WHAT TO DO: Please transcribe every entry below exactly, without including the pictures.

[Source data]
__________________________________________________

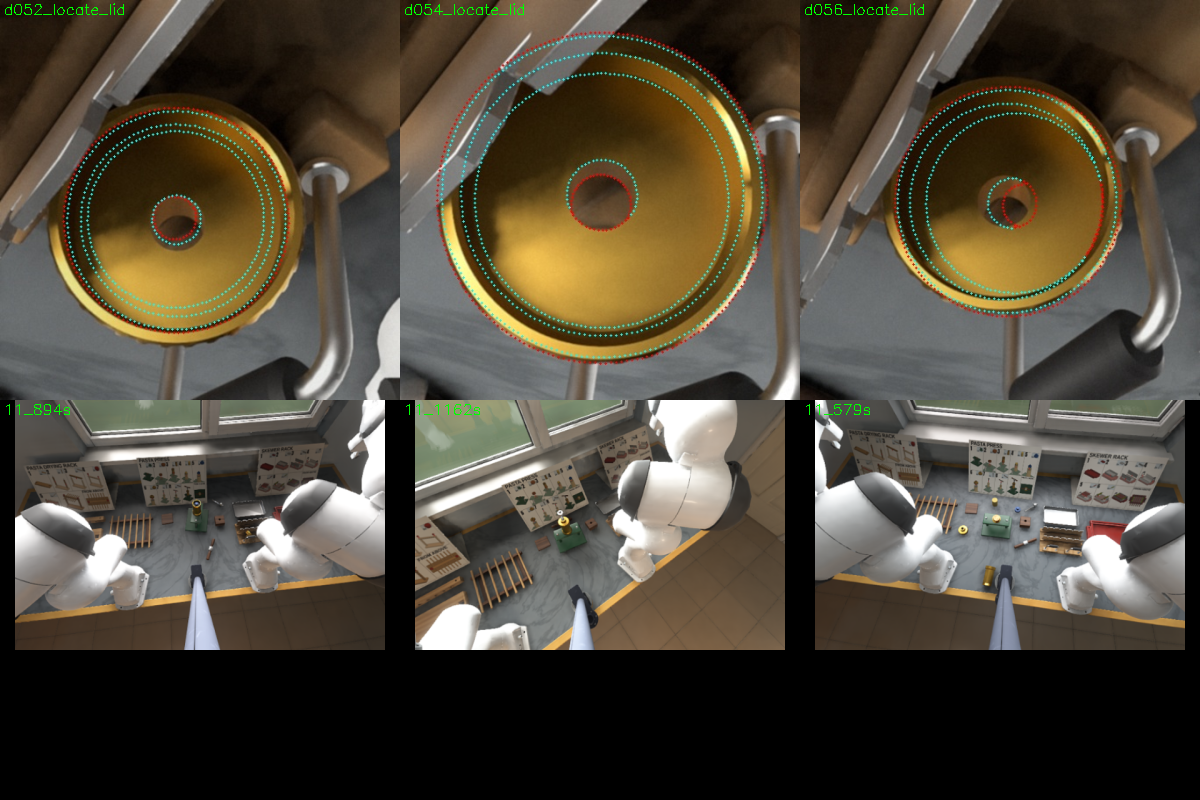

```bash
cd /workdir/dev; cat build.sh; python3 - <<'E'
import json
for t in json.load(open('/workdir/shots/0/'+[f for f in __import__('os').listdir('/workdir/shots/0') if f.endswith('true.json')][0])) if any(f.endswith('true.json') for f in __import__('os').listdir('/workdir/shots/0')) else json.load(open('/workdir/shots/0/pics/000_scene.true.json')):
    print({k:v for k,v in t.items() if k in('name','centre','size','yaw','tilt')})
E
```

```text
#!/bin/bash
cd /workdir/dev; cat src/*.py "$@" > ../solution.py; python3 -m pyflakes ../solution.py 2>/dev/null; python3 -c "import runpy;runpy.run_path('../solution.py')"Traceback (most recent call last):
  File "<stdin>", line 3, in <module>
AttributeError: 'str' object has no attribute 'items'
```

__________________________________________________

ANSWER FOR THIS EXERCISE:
```bash
cd /workdir/dev; cat build.sh; python3 - <<'E'
import json
for t in json.load(open('/workdir/shots/0/'+[f for f in __import__('os').listdir('/workdir/shots/0') if f.endswith('true.json')][0])) if any(f.endswith('true.json') for f in __import__('os').listdir('/workdir/shots/0')) else json.load(open('/workdir/shots/0/pics/000_scene.true.json')):
    print({k:v for k,v in t.items() if k in('name','centre','size','yaw','tilt')})
E
```

```text
#!/bin/bash
cd /workdir/dev; cat src/*.py "$@" > ../solution.py; python3 -m pyflakes ../solution.py 2>/dev/null; python3 -c "import runpy;runpy.run_path('../solution.py')"Traceback (most recent call last):
  File "<stdin>", line 3, in <module>
AttributeError: 'str' object has no attribute 'items'
```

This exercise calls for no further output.